Over the last couple of years, companies as diverse as Walmart, Apple, and Pfizer have all developed applications that use EHR integration to interact with providers and healthcare systems to communicate information about patients. In fact, Apple’s Healthkit transmits health and fitness data directly from mobile devices and wearables into the patient’s EHR and cardiologists have access to advanced heart health and real-time biometric data based on wearable technology.
FHIR and EHR Integration
With Fast Healthcare Interoperability Resources (FHIR), the new data standard developed by HL7 International, becoming more widely available, EHR integration is much more functional and achievable. With FHIR, Application Program Interface (API) protocols provide a connection between computer programs and platforms allowing access to data regardless of the individual EHR system or software being used.

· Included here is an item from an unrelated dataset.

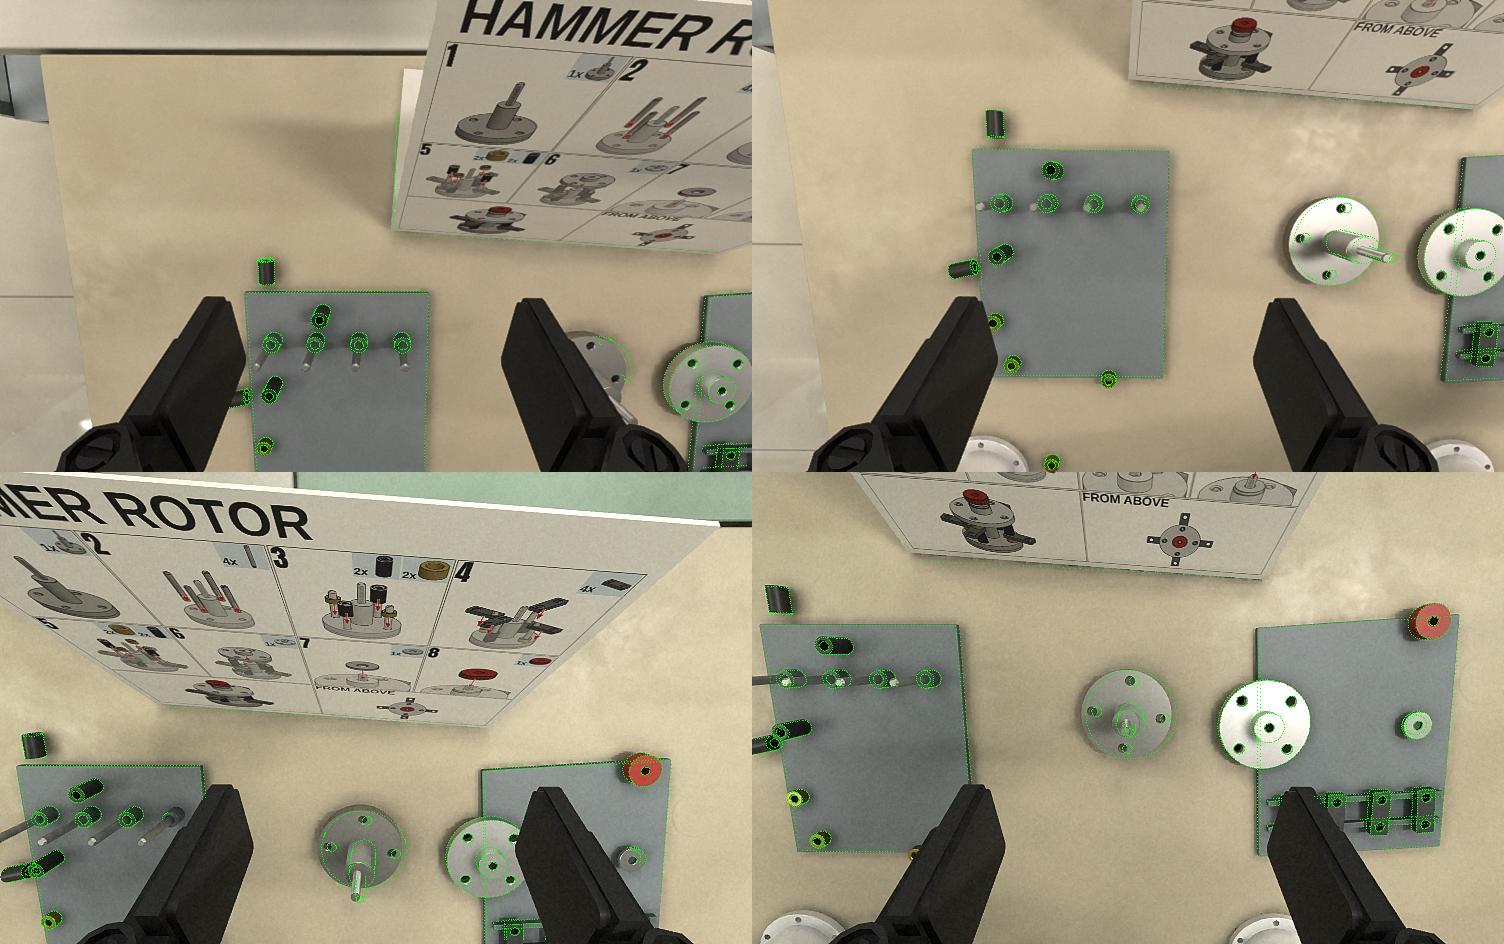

Creating this fluid language allows data to flow freely as it’s exchanged between interested parties. This will encourage systems improvement and cooperation among interested participants, from clinical care providers to insurance companies to the wide range of vendors providing everything from pharmaceuticals to billing services.
Additionally, this ‘superhighway’ of data will be especially helpful as organizations adopting value-based care models that promise to up-end payment models system-wide over the next couple of years.
Beyond Clinical Applications
Equally important to provider practices and hospitals, the financial reimbursement process is finding EHR integration to be a valuable resource when bringing advanced automation to the healthcare billing lifecycle. Burdened with an instilled third-party payer system, healthcare providers must apply for payment through a complex, multi-faceted process all to receive discounted payment for their services.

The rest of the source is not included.